§ 4-2. Definitions.
The following definitions shall apply in the interpretation and enforcement of this chapter and all rules and regulations adopted hereunder:
(1)
Air contaminant or air pollutant: Any fume, odor, smoke, particulate matter, vapor, gas or any combination thereof, but not including water vapor or steam condensate.
(2)
Air contamination source: Any source whatsoever at, from or by reason of which there is emitted or discharged into the atmosphere any air contaminant.
(3)
Air pollution: The presence in the outdoor atmosphere of one (1) or more air contaminants.
(4)
Air quality review: A review of facilities to be performed by the department in accordance with rules and regulations adopted by the board and promulgated by the manager pursuant to this chapter.
(5)
Ambient air: The surrounding or outside air.
(6)
Atmosphere: The gaseous envelope that surrounds the earth.
(7)
Benchmarking: Measuring a covered building's energy performance using the ENERGY STAR Portfolio Manager tool.
(8)
Board: The board of public health and environment of the city.
(9)
Clean-burning fuels: Compressed natural gas, liquefied natural gas, liquefied petroleum gas or hydrogen; multifuels, such as diesel/compressed natural gas fumigations; fuels containing not less than eighty-five (85) percent ethanol or methanol; electricity or any other alternative fuel that the board determines to be clean-burning.
(10)
Covered building: Any individual building in the City and County of Denver with a gross floor area of twenty-five thousand (25,000) square feet or larger except the following:
(a)
A building that was not occupied and did not have a certificate of occupancy or temporary certificate of occupancy for all twelve (12) months of the calendar year for which benchmarking is required;
(b)
A building that was not occupied, due to renovation, for all twelve (12) months of the calendar year for which benchmarking is required;
(c)
A building for which a demolition permit for the entire building has been issued and for which demolition work has commenced on or before the date the benchmarking report is due;
(d)
A building that is presently experiencing qualifying financial distress, as defined by nay of the following:
1.
The building is the subject of a qualified tax lien sale or public auction due to property tax arrearages;
2.
The buildings is controlled by a court appointed receiver; or
3.
The building has been acquired by a deed in lieu of foreclosure;
(e)
A building that had an average physical occupancy of less than sixty (60) percent throughout the calendar year for which benchmarking is required;
(f)
A building that is used primarily for industrial or agricultural processes; and
(g)
A building for which the owner can demonstrate that its energy performance is a confidential business practice that includes trade secrets, privileged, or confidential commercial information.

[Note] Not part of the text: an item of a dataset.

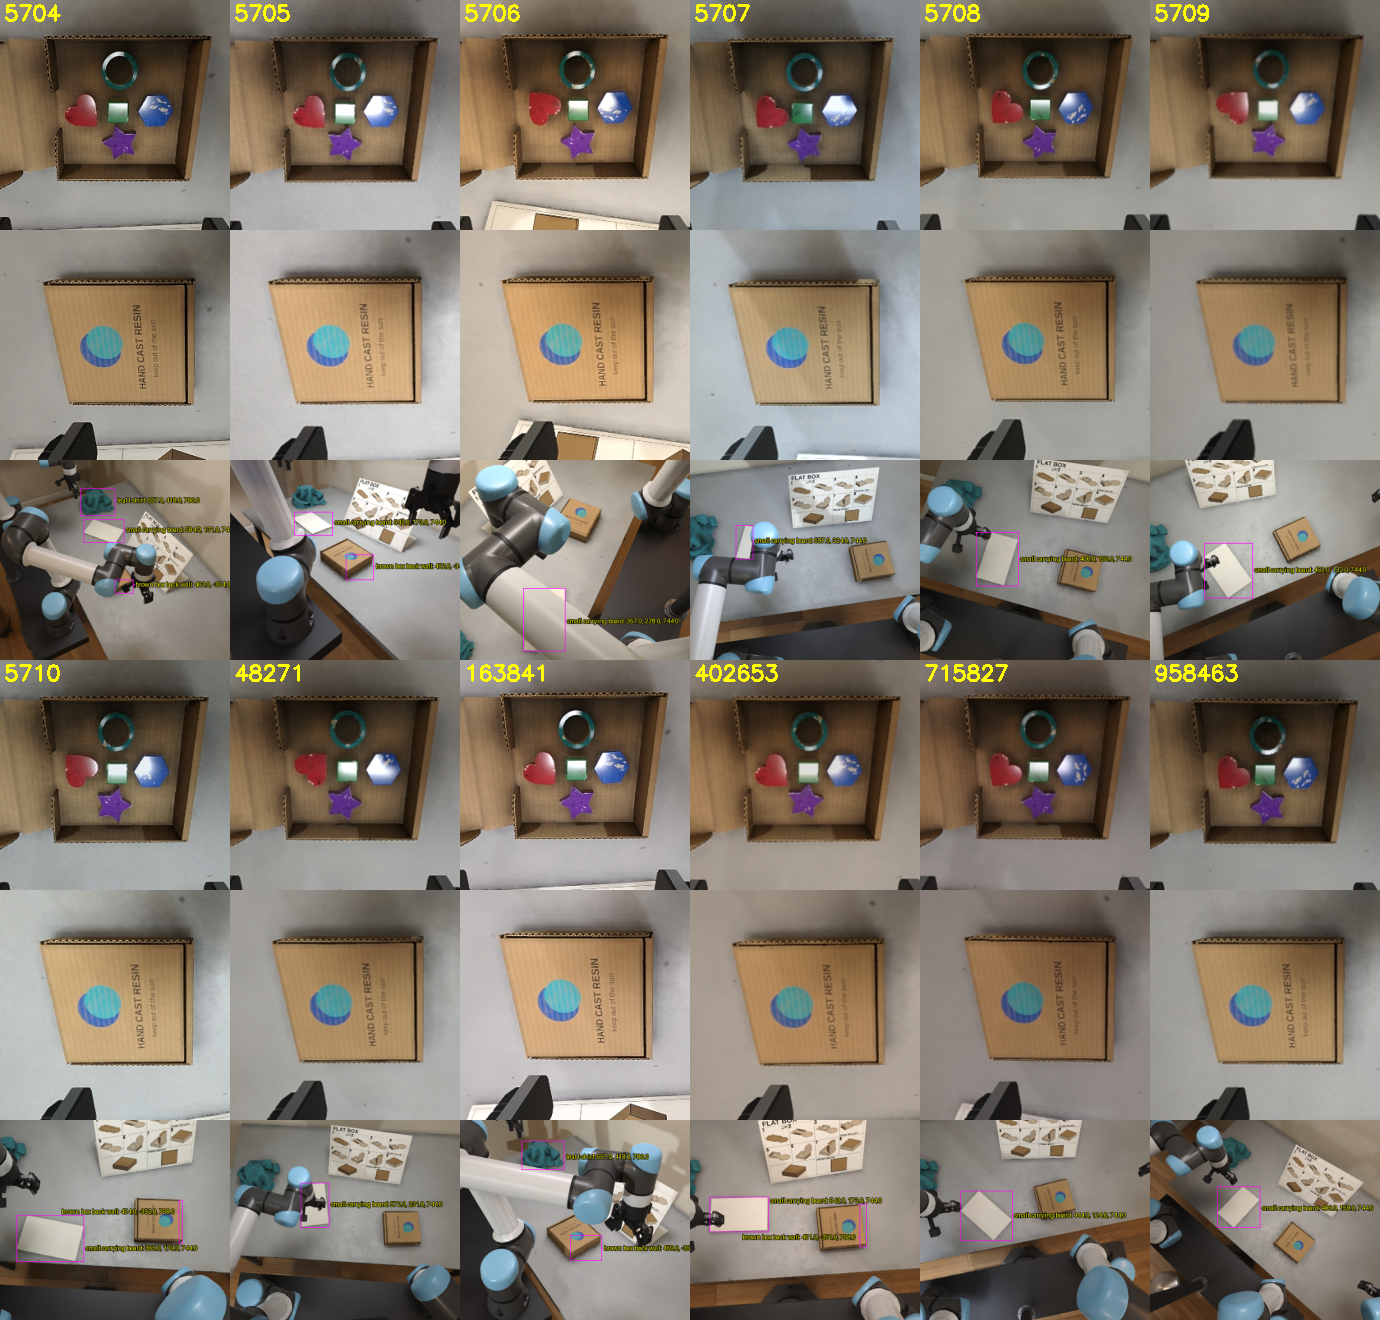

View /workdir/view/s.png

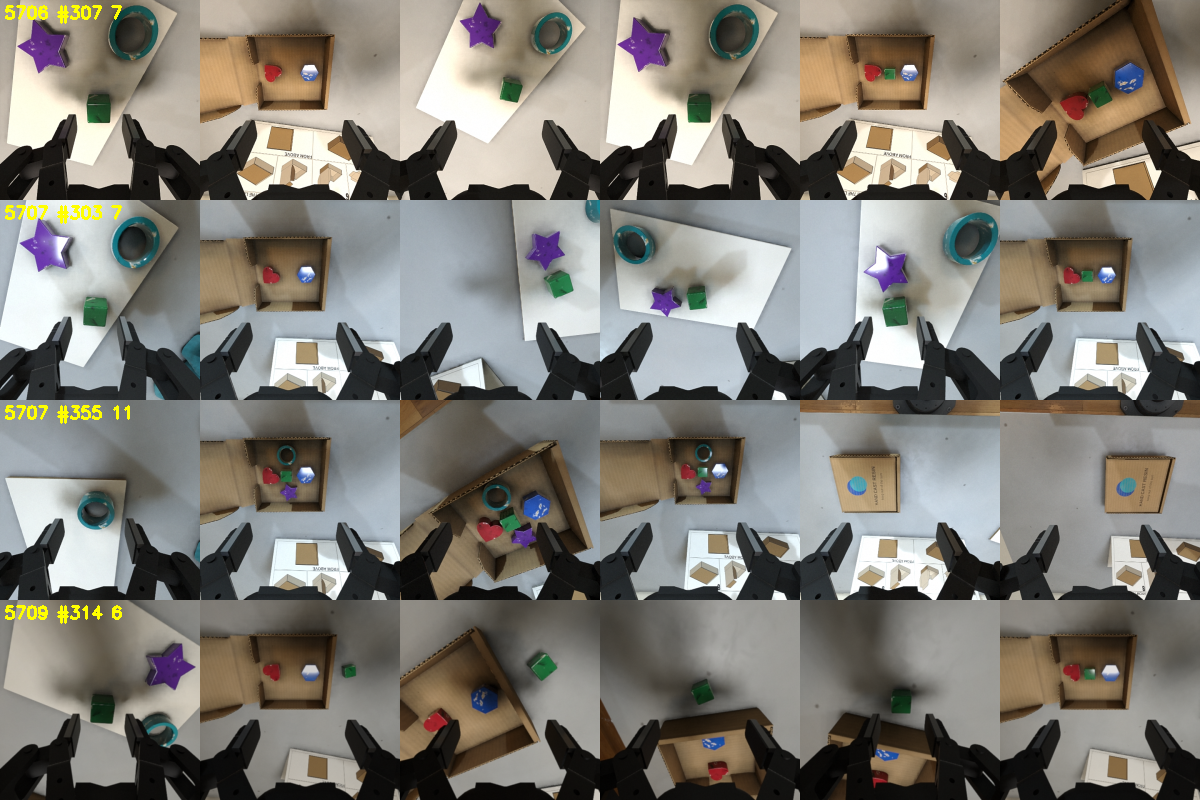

In order to qualify for this exemption, the owner shall specifically identify the information it believes is confidential and provide a written statement describing the manner in which public disclosure would cause substantial harm to the owner's competitive position, inefficient energy usage alone will not be considered confidential commercial information.
(11)
Covered municipal building: A covered building that is owned or operated by the City and County of Denver.
(12)
Criteria pollutants: Those pollutants for which national ambient air standards have been established pursuant to the federal Clean Air Act as amended, i.e., particulate matter, sulfur oxides, nitrogen dioxide, ozone, carbon monoxide and lead.
(13)
Department: The department of public health and environment of the city.
(14)
Device: Any machine, equipment, fabrication or contrivance the use of which causes the release of air contaminants, or that alters, contains, controls, prevents or removes air pollution from any air contamination source.
(15)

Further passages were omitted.